L’éculizumab est un anticorps monoclonal approuvé pour le traitement de fond de la MG. Des études ont suivi des femmes traitées pour une hématurie nocturne paroxystique, et l’éculizumab n’était pas détectable dans le lait maternel (Ando ; Kelly ; Miyasaka ; Sarris ; Sharma). Environ 60 enfants ont été allaités par une mère traitée par éculizumab sans présenter aucun effet secondaire (Socié).
Le ravulizumab est un autre anticorps monoclonal dont le mécanisme d’action est similaire à celui de l’éculizumab. Il n’existe aucune donnée sur son excrétion lactée. Toutefois, comme les autres anticorps monoclonaux, son poids moléculaire est élevé et sa biodisponibilité orale est très faible. Le fabricant recommande d’arrêter l’allaitement jusqu’à 8 mois après la dernière prise, probablement en raison de l’absence de données. Il sera préférable d’utiliser un produit pour lequel des données existent, comme l’éculizumab.

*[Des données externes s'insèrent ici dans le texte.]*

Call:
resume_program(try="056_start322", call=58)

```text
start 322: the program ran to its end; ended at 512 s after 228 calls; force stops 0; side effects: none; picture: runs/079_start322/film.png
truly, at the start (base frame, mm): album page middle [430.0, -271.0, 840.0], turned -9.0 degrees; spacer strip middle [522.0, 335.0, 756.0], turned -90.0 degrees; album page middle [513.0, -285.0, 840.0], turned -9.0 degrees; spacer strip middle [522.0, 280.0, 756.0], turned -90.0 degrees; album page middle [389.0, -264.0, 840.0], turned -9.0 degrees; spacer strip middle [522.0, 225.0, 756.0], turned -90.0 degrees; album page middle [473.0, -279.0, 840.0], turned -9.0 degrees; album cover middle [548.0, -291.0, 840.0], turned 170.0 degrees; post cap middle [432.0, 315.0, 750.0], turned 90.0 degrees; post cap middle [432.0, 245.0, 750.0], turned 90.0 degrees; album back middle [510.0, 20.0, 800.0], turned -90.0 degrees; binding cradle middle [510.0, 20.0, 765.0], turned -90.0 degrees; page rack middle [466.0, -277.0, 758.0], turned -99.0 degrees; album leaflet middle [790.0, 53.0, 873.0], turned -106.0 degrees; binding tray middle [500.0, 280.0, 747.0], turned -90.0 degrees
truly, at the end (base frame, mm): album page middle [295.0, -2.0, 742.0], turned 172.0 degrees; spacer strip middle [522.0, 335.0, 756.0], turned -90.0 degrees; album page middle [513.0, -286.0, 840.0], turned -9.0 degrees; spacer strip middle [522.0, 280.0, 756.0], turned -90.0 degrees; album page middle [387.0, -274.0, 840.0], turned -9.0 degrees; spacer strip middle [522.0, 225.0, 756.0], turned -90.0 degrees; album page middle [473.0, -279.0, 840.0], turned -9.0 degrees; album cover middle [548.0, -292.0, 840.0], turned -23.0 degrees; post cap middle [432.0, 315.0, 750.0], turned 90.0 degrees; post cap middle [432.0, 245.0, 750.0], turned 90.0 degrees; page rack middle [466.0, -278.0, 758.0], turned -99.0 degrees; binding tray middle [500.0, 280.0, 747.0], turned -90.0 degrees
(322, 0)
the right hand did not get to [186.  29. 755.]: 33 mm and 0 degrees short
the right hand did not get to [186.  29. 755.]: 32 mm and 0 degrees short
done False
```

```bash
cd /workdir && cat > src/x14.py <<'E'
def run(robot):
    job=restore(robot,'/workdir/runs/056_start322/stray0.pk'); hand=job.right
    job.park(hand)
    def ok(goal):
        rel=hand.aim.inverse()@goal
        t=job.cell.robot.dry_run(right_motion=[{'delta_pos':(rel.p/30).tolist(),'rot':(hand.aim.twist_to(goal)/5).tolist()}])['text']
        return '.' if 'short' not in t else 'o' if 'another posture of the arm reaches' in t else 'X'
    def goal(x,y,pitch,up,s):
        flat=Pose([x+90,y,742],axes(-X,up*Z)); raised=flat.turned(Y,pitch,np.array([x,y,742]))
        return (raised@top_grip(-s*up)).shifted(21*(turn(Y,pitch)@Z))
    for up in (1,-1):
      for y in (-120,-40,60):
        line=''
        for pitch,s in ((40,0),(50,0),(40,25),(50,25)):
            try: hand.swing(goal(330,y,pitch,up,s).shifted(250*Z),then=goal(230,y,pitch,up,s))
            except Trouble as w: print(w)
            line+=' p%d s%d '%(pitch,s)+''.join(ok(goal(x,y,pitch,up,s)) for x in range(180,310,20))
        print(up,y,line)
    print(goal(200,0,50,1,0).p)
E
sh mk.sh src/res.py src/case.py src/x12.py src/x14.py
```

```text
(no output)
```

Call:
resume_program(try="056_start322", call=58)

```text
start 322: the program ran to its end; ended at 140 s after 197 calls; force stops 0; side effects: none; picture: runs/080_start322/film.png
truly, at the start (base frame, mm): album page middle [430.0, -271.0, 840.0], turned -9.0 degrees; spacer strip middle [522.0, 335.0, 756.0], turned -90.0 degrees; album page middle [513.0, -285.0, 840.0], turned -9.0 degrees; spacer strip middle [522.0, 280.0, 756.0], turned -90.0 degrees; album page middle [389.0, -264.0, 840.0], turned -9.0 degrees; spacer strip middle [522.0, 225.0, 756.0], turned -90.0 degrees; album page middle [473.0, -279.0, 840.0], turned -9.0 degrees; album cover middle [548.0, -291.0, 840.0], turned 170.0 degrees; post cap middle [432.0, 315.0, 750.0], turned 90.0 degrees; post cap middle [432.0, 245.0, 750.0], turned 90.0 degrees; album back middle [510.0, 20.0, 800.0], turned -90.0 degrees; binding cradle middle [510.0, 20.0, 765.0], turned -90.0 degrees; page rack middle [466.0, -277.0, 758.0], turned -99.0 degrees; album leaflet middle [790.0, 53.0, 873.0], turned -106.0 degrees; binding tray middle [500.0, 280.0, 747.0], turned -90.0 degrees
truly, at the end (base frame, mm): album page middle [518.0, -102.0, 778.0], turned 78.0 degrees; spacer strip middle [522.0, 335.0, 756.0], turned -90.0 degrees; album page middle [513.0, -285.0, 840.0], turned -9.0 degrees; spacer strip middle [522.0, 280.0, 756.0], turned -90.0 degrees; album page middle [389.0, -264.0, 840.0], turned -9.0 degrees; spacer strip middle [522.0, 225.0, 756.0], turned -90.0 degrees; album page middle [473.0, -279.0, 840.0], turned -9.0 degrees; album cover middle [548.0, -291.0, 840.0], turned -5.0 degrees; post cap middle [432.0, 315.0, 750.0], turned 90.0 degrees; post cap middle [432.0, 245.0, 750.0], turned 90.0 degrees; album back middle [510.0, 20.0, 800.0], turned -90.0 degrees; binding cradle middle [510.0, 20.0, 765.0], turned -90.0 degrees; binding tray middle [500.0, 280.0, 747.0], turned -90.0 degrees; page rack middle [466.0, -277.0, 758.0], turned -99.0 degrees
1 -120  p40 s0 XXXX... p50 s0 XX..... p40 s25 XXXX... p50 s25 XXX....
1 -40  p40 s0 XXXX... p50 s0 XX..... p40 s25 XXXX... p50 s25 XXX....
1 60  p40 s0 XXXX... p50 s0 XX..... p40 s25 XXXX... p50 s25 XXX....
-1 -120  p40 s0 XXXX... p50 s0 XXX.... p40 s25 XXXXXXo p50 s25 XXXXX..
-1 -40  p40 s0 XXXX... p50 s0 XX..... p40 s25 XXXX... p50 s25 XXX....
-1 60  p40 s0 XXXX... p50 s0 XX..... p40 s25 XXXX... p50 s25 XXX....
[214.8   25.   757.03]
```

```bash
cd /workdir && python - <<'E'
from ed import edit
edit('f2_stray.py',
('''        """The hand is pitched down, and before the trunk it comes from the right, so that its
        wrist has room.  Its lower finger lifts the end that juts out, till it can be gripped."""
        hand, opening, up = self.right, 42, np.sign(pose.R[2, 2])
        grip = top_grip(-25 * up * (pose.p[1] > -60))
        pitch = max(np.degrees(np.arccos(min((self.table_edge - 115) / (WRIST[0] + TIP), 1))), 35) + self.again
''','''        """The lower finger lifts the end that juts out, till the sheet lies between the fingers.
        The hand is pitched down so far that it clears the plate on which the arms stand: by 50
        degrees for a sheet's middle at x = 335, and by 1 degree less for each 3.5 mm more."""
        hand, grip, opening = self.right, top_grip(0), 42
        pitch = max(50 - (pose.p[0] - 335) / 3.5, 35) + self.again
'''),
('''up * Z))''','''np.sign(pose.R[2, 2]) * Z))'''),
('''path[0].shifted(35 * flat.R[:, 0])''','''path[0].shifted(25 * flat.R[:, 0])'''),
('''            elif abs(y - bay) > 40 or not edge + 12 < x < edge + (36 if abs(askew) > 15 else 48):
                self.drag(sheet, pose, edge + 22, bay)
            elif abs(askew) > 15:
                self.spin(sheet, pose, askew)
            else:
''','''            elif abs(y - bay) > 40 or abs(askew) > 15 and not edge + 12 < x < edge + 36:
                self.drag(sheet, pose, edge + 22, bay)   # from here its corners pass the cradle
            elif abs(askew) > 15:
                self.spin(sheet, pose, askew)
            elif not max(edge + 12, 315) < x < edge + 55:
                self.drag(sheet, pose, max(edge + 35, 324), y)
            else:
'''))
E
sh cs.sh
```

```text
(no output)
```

L’efgartigimod alfa bloque les récepteurs Fc néonataux (FcRN), ce qui abaisse le taux d’IgG, incluant celles qui sont dirigées contre les récepteurs de l’acétylcholine. Il n’existe aucune donnée sur son excrétion lactée. C’est également une grosse molécule dont la biodisponibilité orale est très faible. Le fabricant ne le contre-indique pas pendant l’allaitement, mais en l’absence de données il est préférable de l’utiliser avec précaution, en particulier si l’enfant allaité est un prématuré ou un nouveau-né.
En conclusion
Le traitement de la MG peut dans l’ensemble être le même pendant l’allaitement que le traitement standard. La pyridostigmine utilisée en première intention a un bon profil de sécurité. L’azathioprine, la ciclosporine et l’éculizumab sont utilisables pendant l’allaitement moyennant un suivi régulier du bébé allaité.